Certainly! Here are the key differences between the proof-of-stake (PoS) and proof-of-work (PoW) consensus mechanisms in blockchain technology:
-
Validation Process:
- In PoW, miners compete to solve complex mathematical puzzles in order to validate transactions and create new blocks on the blockchain. The first miner to solve the puzzle gets to add the new block to the blockchain.
- In PoS, validators are chosen to create new blocks based on the amount of cryptocurrency they hold and are willing to “stake” as collateral. Validators are selected based on various factors such as the amount of cryptocurrency they hold and how long they have been staking.
-
Energy Consumption:
- PoW requires a significant amount of computational power and electricity to solve the mathematical puzzles, leading to high energy consumption. This has raised concerns about the environmental impact of PoW blockchains.

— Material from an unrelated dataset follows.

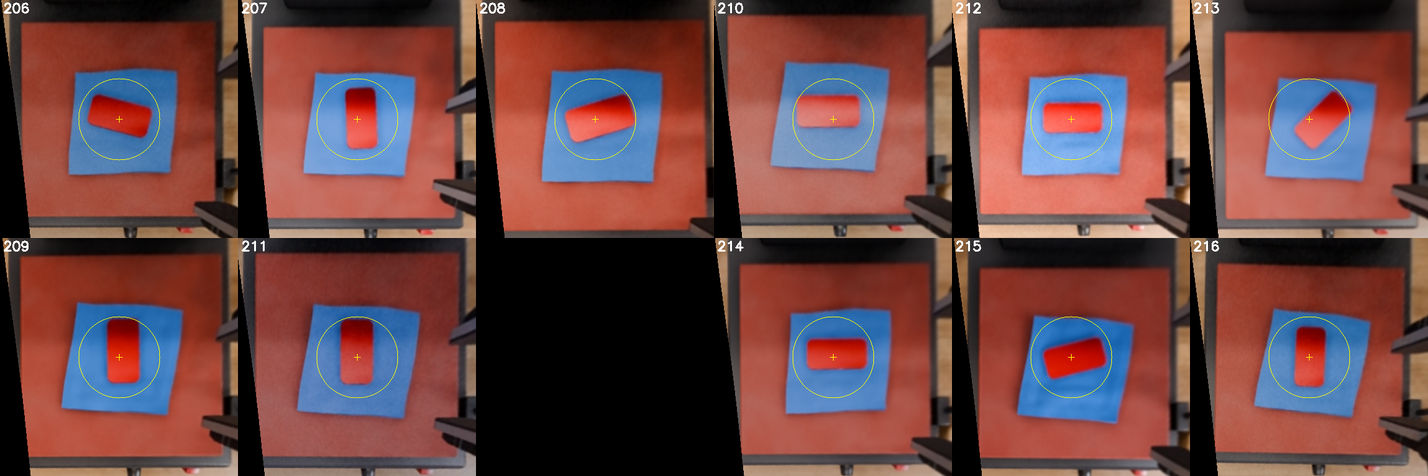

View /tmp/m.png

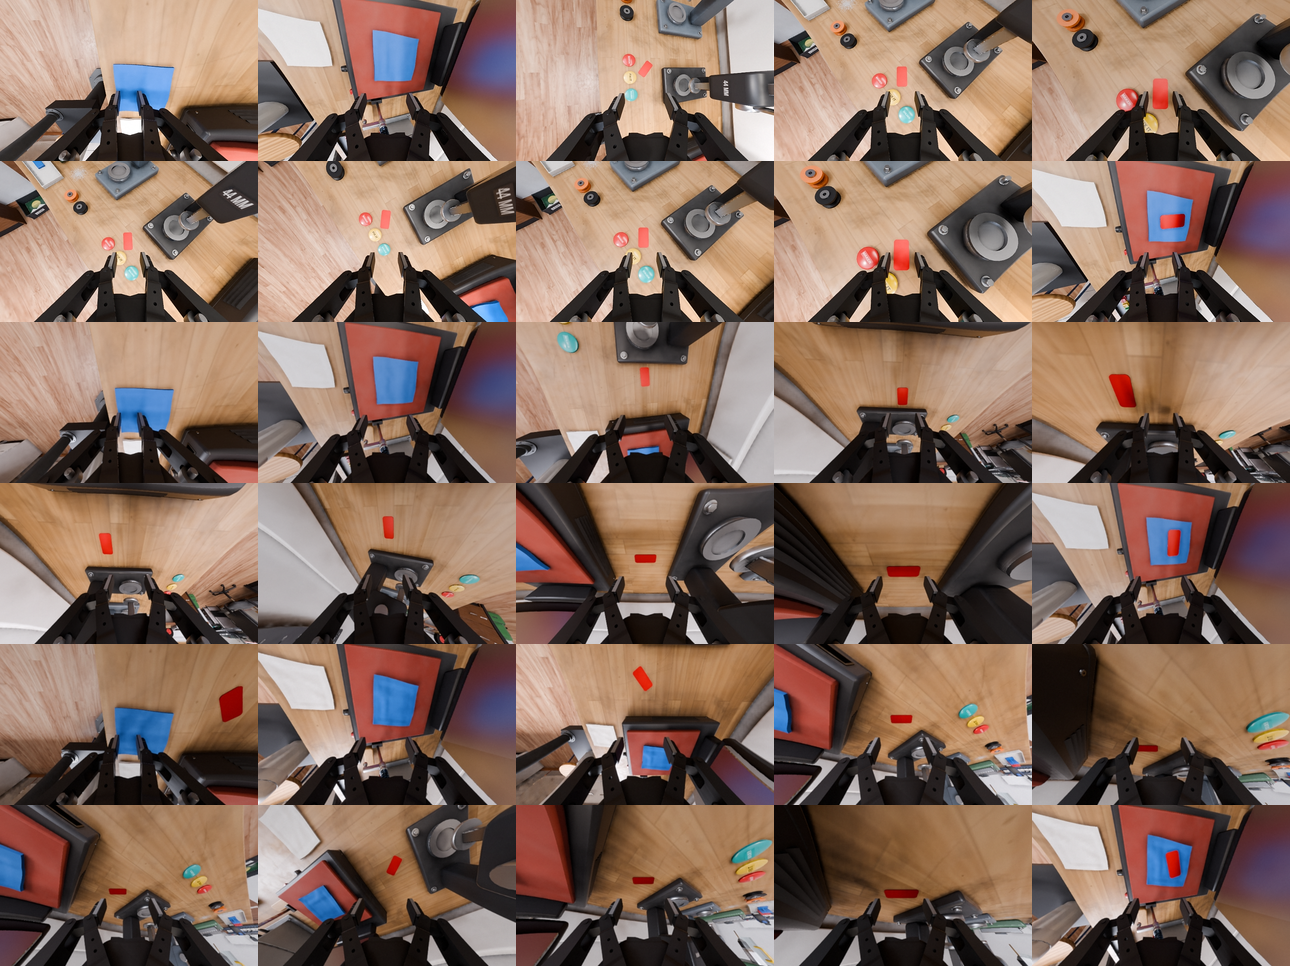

- PoS is much more energy-efficient as it does not rely on mining and the energy-intensive process of solving puzzles. Validators are chosen based on their stake in the network, reducing the overall energy consumption of the blockchain.
-
Security:
- PoW is considered to be secure due to the computational power required to solve the puzzles. The idea is that an attacker would need to control a majority of the network’s computational power to manipulate the blockchain.
- PoS is also considered secure, as validators have a financial stake in the network. If they validate fraudulent transactions, they risk losing their stake, providing an economic incentive to act honestly.
-
Centralization:
- PoW has been criticized for centralization tendencies, as mining pools with significant computational power can dominate the network.
- PoS is often seen as more decentralized, as validators are chosen based on their stake in the network rather than computational power.
Overall, PoS is seen as a more energy-efficient and environmentally friendly alternative to PoW, while still maintaining security and decentralization in blockchain networks.